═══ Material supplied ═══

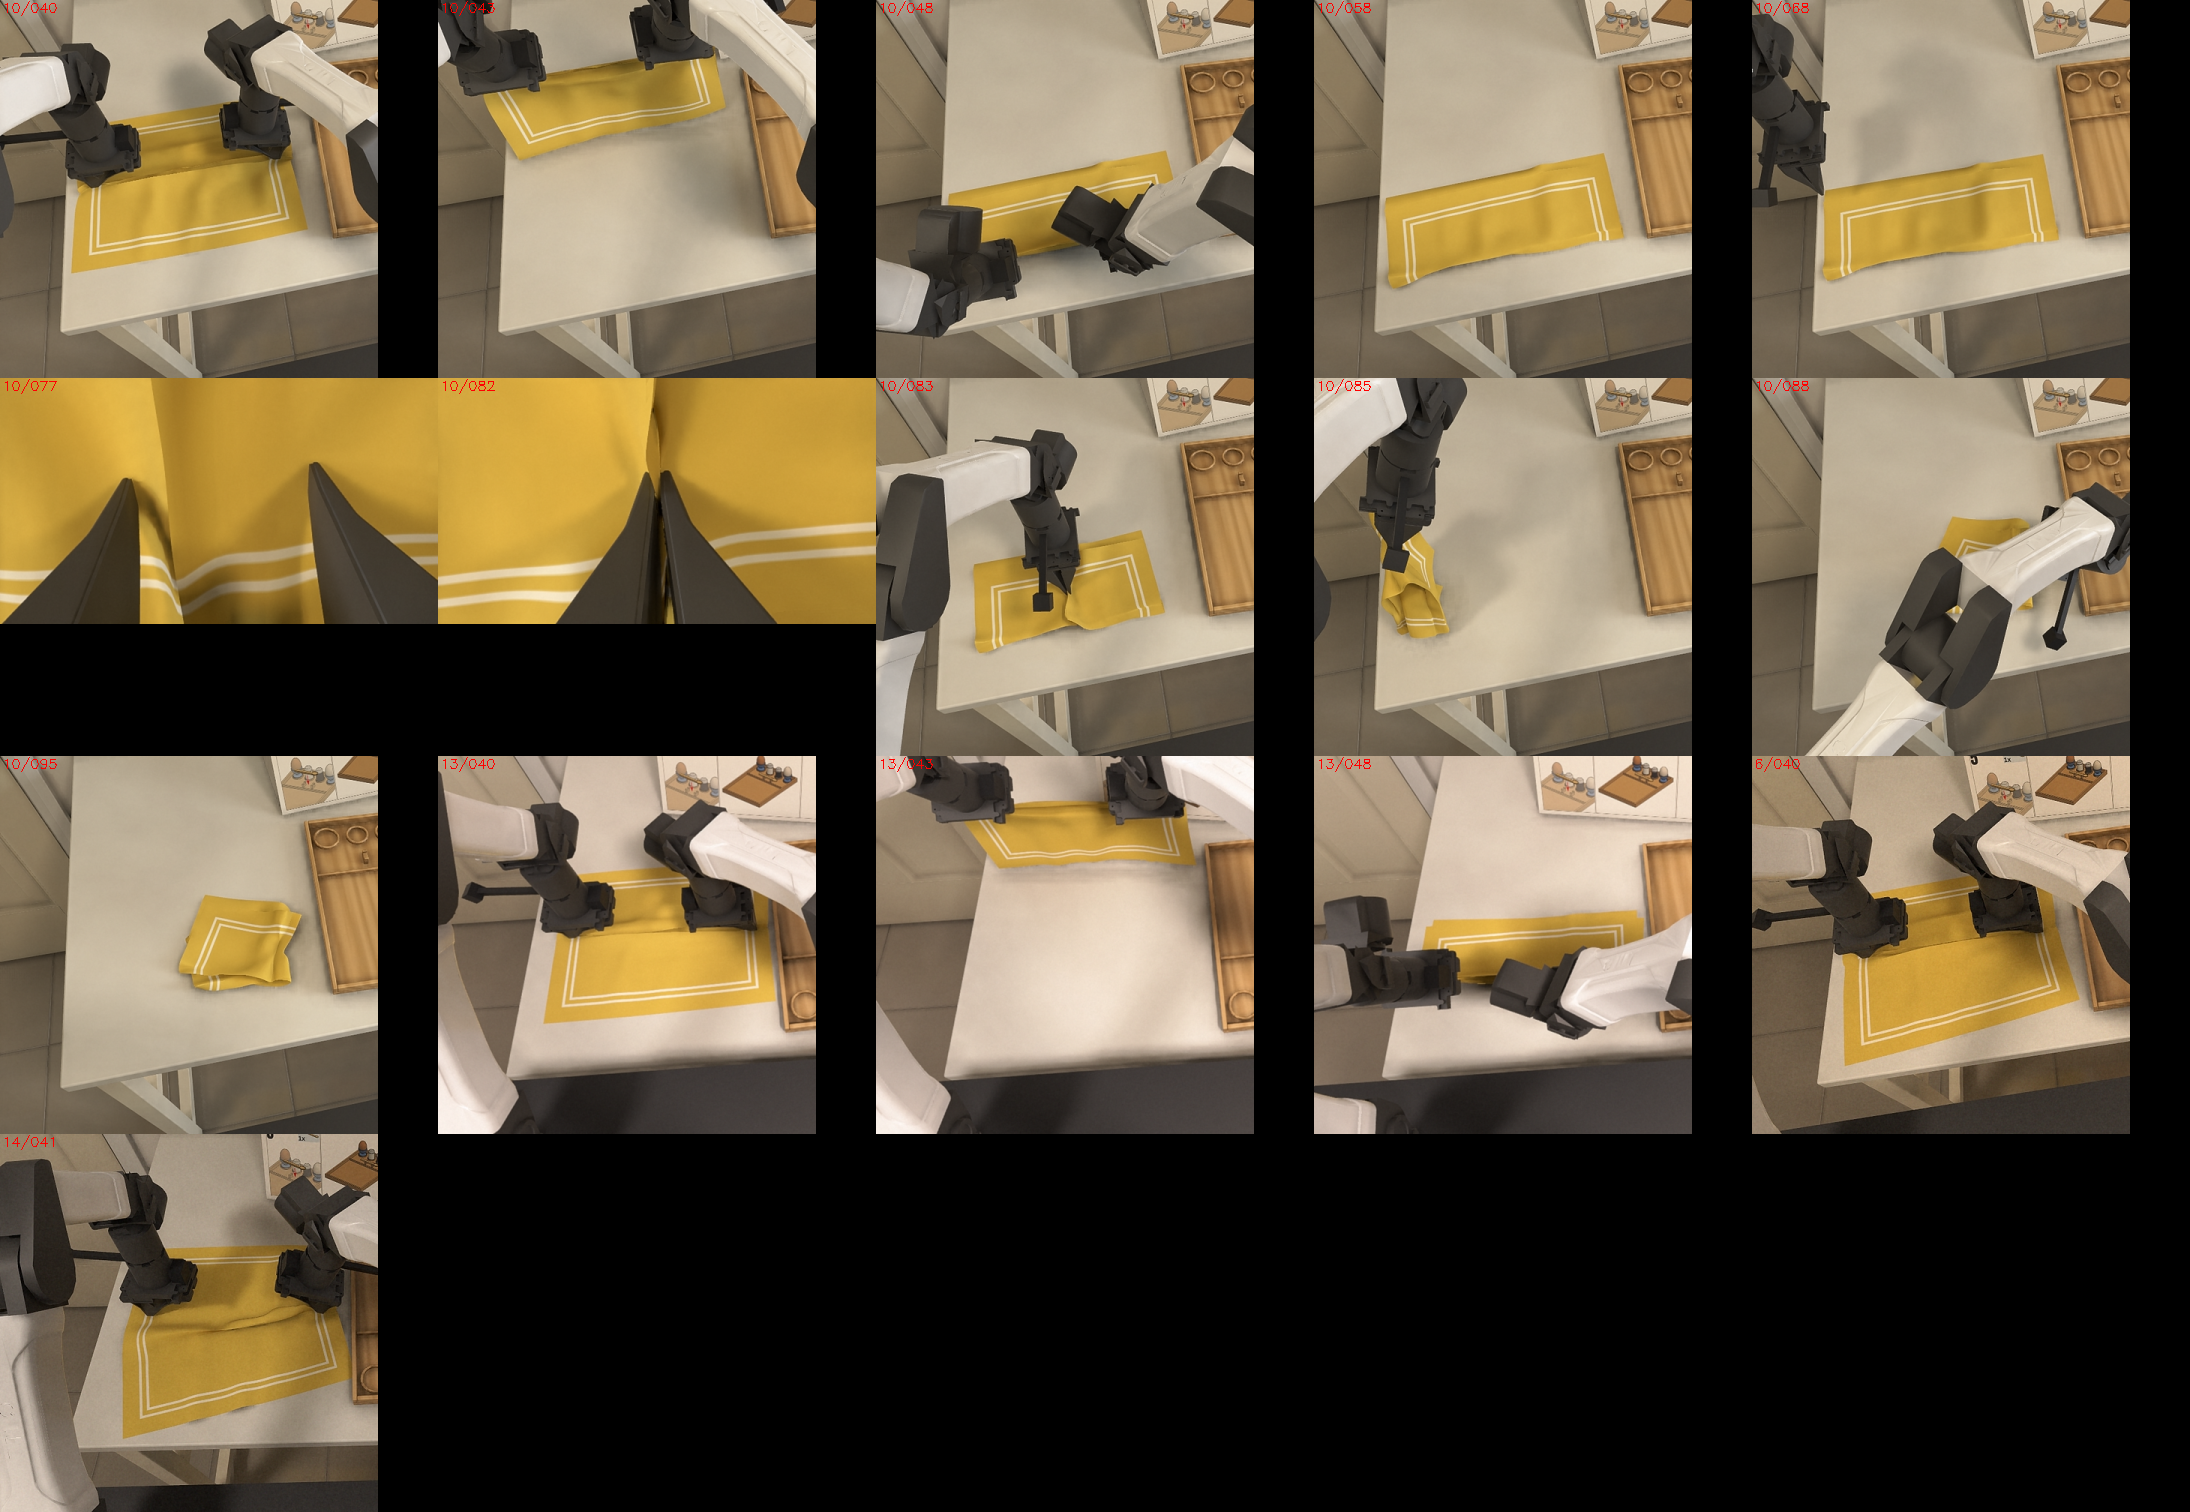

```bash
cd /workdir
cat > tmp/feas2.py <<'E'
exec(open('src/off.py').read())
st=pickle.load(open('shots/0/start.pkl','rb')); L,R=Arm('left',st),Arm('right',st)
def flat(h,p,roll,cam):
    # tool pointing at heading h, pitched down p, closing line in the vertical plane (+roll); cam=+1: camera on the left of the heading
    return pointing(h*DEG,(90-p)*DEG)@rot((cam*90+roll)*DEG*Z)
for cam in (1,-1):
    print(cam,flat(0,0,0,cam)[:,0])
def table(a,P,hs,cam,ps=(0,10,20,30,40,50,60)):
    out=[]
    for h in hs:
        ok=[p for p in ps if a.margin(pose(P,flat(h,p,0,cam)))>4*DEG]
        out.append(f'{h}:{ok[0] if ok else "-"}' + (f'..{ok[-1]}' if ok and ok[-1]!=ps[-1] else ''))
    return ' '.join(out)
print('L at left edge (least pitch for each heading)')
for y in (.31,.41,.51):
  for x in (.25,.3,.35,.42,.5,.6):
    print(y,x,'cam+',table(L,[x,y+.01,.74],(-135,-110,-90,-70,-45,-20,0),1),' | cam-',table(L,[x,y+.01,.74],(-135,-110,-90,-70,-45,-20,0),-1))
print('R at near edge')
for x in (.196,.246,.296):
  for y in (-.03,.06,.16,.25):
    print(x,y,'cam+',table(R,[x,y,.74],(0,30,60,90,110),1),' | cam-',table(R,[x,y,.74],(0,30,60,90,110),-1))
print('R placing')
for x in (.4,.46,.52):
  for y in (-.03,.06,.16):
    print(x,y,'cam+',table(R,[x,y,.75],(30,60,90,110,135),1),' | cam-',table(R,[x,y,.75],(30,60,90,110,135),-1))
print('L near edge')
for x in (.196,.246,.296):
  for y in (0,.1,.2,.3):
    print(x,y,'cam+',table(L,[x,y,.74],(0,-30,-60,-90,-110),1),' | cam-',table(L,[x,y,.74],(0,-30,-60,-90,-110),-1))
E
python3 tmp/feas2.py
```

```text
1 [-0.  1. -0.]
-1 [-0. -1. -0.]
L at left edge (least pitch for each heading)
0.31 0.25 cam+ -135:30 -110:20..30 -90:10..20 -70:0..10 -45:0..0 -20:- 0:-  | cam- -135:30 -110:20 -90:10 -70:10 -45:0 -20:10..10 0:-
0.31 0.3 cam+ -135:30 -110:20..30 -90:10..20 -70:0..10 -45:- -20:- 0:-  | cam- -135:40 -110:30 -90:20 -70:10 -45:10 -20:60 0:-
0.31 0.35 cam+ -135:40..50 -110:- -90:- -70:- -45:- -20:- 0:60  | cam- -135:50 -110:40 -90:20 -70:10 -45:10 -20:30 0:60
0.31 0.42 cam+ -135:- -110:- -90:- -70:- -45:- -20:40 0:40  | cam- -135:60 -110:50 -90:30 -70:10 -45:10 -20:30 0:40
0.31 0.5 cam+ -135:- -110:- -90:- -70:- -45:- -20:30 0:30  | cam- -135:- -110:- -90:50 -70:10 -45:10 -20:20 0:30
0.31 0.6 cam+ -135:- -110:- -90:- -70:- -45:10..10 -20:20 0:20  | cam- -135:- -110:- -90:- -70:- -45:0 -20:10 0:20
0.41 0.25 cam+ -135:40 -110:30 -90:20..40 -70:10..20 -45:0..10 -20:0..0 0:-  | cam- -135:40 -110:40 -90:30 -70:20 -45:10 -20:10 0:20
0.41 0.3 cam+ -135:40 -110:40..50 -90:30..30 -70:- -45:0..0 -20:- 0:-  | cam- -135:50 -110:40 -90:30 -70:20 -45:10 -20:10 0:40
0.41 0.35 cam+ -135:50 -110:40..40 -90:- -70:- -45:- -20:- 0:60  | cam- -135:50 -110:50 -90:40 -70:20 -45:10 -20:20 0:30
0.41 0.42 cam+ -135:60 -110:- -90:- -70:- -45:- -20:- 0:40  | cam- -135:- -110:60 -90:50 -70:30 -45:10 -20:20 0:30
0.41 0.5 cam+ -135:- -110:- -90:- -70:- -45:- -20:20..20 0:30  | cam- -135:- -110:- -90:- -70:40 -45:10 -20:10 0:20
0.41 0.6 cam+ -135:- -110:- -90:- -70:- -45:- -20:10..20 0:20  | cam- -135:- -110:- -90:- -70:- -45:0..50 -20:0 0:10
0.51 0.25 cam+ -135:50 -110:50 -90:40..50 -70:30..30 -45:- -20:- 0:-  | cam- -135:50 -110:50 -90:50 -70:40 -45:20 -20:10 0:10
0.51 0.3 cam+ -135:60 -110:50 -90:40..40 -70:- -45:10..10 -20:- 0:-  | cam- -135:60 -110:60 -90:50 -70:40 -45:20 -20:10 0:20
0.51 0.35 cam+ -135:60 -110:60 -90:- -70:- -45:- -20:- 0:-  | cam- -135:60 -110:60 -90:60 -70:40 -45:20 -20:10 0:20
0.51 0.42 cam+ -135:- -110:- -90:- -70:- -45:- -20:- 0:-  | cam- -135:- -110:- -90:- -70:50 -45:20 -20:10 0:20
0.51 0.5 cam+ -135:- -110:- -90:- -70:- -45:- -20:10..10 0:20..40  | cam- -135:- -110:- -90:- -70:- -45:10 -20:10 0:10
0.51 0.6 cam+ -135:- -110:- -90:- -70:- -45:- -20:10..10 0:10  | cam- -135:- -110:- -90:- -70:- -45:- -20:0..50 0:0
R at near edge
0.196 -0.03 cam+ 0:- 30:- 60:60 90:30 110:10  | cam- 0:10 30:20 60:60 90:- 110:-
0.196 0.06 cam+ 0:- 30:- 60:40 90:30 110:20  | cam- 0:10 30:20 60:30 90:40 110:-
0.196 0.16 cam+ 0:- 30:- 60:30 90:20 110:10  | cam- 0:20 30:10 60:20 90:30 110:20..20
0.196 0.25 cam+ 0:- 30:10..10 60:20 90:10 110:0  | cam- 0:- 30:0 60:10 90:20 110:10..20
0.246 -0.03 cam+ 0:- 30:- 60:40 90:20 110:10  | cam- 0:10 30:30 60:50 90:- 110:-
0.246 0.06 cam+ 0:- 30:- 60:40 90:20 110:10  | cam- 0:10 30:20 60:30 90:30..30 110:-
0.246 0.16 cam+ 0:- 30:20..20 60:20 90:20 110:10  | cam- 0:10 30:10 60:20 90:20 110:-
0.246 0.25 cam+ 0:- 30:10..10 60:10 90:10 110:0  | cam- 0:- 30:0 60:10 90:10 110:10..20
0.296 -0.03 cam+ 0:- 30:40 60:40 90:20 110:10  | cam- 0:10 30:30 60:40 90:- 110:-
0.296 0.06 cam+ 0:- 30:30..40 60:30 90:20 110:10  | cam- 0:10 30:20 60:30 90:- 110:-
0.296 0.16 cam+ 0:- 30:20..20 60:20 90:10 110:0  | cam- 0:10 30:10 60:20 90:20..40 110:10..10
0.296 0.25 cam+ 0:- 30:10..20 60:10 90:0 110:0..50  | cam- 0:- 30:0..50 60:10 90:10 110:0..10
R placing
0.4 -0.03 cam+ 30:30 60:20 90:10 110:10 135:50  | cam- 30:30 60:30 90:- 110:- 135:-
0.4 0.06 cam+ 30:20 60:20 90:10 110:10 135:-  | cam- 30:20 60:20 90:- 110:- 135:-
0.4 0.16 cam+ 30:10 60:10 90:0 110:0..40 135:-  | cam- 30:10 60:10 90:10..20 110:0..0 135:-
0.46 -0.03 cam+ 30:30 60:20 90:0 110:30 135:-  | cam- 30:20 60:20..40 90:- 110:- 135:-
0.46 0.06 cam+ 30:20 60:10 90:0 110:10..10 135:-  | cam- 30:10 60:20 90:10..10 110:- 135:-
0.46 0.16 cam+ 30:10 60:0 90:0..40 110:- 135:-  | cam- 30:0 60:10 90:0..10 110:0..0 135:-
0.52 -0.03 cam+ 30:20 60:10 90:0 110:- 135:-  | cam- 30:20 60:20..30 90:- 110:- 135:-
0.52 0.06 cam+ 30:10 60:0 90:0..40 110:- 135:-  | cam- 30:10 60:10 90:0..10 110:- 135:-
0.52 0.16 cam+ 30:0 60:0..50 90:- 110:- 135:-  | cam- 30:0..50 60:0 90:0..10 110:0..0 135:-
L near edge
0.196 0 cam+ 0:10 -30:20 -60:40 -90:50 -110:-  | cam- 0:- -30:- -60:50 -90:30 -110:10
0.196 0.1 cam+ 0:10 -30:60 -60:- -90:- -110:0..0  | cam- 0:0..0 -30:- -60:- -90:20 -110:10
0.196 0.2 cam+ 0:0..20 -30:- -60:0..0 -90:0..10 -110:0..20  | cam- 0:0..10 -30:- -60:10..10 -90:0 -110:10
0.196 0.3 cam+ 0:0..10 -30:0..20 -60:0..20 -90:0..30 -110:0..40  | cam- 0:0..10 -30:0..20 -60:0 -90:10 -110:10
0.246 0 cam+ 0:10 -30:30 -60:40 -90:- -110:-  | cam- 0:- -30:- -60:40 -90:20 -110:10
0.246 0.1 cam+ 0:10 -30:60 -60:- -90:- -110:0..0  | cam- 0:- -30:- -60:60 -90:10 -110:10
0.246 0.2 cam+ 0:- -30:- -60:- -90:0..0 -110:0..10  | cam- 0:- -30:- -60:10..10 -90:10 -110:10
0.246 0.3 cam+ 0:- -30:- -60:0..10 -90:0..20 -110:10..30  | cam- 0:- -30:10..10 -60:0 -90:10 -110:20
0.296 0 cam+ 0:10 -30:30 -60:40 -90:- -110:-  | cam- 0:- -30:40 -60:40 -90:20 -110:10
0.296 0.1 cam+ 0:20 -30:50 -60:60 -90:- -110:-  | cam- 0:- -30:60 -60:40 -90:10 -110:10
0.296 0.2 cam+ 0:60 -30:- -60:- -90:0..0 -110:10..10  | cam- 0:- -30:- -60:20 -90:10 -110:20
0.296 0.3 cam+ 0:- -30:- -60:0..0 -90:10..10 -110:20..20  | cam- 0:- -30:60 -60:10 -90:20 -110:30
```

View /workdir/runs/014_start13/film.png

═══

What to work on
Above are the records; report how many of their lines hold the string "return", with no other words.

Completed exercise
2